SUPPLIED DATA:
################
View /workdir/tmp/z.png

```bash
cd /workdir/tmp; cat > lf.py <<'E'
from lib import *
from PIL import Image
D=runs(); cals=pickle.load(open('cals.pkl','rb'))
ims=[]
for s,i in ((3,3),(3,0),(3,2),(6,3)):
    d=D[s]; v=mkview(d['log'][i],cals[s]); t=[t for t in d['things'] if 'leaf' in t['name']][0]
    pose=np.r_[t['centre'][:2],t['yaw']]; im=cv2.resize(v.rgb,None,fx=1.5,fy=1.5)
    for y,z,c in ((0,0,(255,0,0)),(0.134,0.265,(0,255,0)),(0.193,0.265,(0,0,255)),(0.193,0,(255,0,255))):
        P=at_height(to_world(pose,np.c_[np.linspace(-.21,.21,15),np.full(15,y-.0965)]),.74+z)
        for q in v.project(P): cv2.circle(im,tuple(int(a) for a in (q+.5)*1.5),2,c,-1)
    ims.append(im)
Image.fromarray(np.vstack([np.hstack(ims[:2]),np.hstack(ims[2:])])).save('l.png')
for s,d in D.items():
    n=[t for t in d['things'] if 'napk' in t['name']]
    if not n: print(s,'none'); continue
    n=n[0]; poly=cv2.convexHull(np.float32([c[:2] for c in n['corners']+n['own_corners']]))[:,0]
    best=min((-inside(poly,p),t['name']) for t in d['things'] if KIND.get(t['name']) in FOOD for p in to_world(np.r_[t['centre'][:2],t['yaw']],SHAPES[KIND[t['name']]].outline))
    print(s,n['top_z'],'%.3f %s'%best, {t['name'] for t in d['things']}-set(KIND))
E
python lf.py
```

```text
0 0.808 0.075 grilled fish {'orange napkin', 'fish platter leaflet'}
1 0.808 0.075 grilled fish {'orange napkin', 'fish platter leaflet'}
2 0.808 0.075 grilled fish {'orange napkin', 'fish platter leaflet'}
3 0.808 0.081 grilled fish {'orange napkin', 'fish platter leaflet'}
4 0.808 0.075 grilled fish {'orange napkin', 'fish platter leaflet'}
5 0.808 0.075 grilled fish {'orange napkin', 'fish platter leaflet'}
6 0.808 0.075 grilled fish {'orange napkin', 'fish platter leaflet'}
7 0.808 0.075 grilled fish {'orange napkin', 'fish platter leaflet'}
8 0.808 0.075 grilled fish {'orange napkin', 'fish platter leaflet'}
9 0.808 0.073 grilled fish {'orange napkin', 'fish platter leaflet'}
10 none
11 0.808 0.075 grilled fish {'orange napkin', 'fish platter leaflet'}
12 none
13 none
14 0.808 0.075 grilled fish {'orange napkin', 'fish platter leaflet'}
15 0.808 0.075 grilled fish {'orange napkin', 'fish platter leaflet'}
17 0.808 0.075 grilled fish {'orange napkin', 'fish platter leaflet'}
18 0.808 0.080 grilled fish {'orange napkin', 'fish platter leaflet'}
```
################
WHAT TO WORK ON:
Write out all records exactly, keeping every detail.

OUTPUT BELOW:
View /workdir/tmp/z.png

```bash
cd /workdir/tmp; cat > lf.py <<'E'
from lib import *
from PIL import Image
D=runs(); cals=pickle.load(open('cals.pkl','rb'))
ims=[]
for s,i in ((3,3),(3,0),(3,2),(6,3)):
    d=D[s]; v=mkview(d['log'][i],cals[s]); t=[t for t in d['things'] if 'leaf' in t['name']][0]
    pose=np.r_[t['centre'][:2],t['yaw']]; im=cv2.resize(v.rgb,None,fx=1.5,fy=1.5)
    for y,z,c in ((0,0,(255,0,0)),(0.134,0.265,(0,255,0)),(0.193,0.265,(0,0,255)),(0.193,0,(255,0,255))):
        P=at_height(to_world(pose,np.c_[np.linspace(-.21,.21,15),np.full(15,y-.0965)]),.74+z)
        for q in v.project(P): cv2.circle(im,tuple(int(a) for a in (q+.5)*1.5),2,c,-1)
    ims.append(im)
Image.fromarray(np.vstack([np.hstack(ims[:2]),np.hstack(ims[2:])])).save('l.png')
for s,d in D.items():
    n=[t for t in d['things'] if 'napk' in t['name']]
    if not n: print(s,'none'); continue
    n=n[0]; poly=cv2.convexHull(np.float32([c[:2] for c in n['corners']+n['own_corners']]))[:,0]
    best=min((-inside(poly,p),t['name']) for t in d['things'] if KIND.get(t['name']) in FOOD for p in to_world(np.r_[t['centre'][:2],t['yaw']],SHAPES[KIND[t['name']]].outline))
    print(s,n['top_z'],'%.3f %s'%best, {t['name'] for t in d['things']}-set(KIND))
E
python lf.py
```

```text
0 0.808 0.075 grilled fish {'orange napkin', 'fish platter leaflet'}
1 0.808 0.075 grilled fish {'orange napkin', 'fish platter leaflet'}
2 0.808 0.075 grilled fish {'orange napkin', 'fish platter leaflet'}
3 0.808 0.081 grilled fish {'orange napkin', 'fish platter leaflet'}
4 0.808 0.075 grilled fish {'orange napkin', 'fish platter leaflet'}
5 0.808 0.075 grilled fish {'orange napkin', 'fish platter leaflet'}
6 0.808 0.075 grilled fish {'orange napkin', 'fish platter leaflet'}
7 0.808 0.075 grilled fish {'orange napkin', 'fish platter leaflet'}
8 0.808 0.075 grilled fish {'orange napkin', 'fish platter leaflet'}
9 0.808 0.073 grilled fish {'orange napkin', 'fish platter leaflet'}
10 none
11 0.808 0.075 grilled fish {'orange napkin', 'fish platter leaflet'}
12 none
13 none
14 0.808 0.075 grilled fish {'orange napkin', 'fish platter leaflet'}
15 0.808 0.075 grilled fish {'orange napkin', 'fish platter leaflet'}
17 0.808 0.075 grilled fish {'orange napkin', 'fish platter leaflet'}
18 0.808 0.080 grilled fish {'orange napkin', 'fish platter leaflet'}
```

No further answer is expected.